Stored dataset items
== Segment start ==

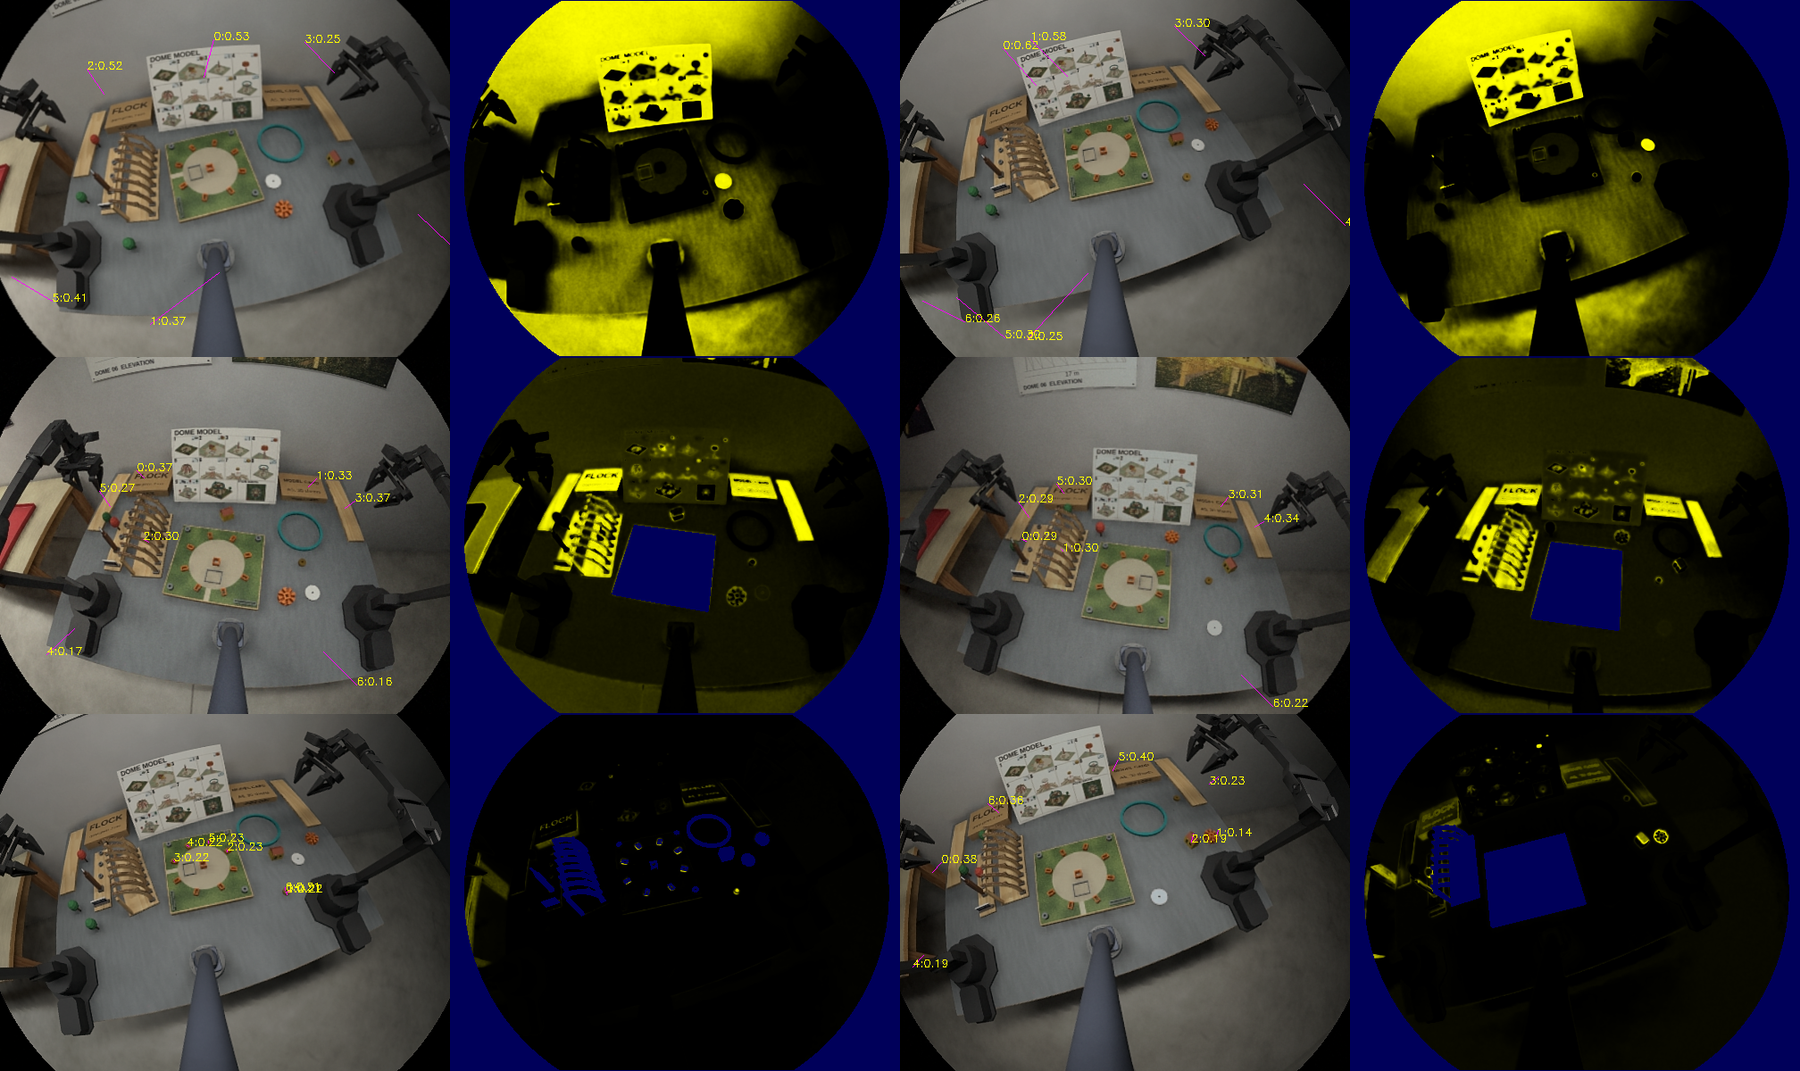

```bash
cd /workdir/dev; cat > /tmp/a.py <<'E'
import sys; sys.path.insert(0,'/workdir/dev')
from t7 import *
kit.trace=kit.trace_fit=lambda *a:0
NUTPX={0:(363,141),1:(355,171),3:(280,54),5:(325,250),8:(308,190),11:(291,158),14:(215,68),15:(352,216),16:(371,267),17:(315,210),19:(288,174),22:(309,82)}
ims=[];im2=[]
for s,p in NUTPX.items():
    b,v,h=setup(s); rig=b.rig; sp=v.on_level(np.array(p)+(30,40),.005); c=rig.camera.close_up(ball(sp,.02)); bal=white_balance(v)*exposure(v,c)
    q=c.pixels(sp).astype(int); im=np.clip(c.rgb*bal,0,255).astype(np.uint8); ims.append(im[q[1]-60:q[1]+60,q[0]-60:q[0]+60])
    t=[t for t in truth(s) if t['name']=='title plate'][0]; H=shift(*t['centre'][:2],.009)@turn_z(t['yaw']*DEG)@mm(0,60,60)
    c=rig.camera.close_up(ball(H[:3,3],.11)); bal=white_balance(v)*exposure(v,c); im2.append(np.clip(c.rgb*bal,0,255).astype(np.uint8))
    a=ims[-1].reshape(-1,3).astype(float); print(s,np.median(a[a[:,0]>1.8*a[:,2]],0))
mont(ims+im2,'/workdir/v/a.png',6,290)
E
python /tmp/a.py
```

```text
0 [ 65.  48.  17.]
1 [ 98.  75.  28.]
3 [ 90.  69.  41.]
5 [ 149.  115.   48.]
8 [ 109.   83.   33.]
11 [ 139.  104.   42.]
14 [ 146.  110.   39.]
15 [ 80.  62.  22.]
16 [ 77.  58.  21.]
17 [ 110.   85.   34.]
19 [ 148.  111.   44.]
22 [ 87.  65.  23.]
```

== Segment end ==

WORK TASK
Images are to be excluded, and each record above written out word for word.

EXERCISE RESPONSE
```bash
cd /workdir/dev; cat > /tmp/a.py <<'E'
import sys; sys.path.insert(0,'/workdir/dev')
from t7 import *
kit.trace=kit.trace_fit=lambda *a:0
NUTPX={0:(363,141),1:(355,171),3:(280,54),5:(325,250),8:(308,190),11:(291,158),14:(215,68),15:(352,216),16:(371,267),17:(315,210),19:(288,174),22:(309,82)}
ims=[];im2=[]
for s,p in NUTPX.items():
    b,v,h=setup(s); rig=b.rig; sp=v.on_level(np.array(p)+(30,40),.005); c=rig.camera.close_up(ball(sp,.02)); bal=white_balance(v)*exposure(v,c)
    q=c.pixels(sp).astype(int); im=np.clip(c.rgb*bal,0,255).astype(np.uint8); ims.append(im[q[1]-60:q[1]+60,q[0]-60:q[0]+60])
    t=[t for t in truth(s) if t['name']=='title plate'][0]; H=shift(*t['centre'][:2],.009)@turn_z(t['yaw']*DEG)@mm(0,60,60)
    c=rig.camera.close_up(ball(H[:3,3],.11)); bal=white_balance(v)*exposure(v,c); im2.append(np.clip(c.rgb*bal,0,255).astype(np.uint8))
    a=ims[-1].reshape(-1,3).astype(float); print(s,np.median(a[a[:,0]>1.8*a[:,2]],0))
mont(ims+im2,'/workdir/v/a.png',6,290)
E
python /tmp/a.py
```

```text
0 [ 65.  48.  17.]
1 [ 98.  75.  28.]
3 [ 90.  69.  41.]
5 [ 149.  115.   48.]
8 [ 109.   83.   33.]
11 [ 139.  104.   42.]
14 [ 146.  110.   39.]
15 [ 80.  62.  22.]
16 [ 77.  58.  21.]
17 [ 110.   85.   34.]
19 [ 148.  111.   44.]
22 [ 87.  65.  23.]
```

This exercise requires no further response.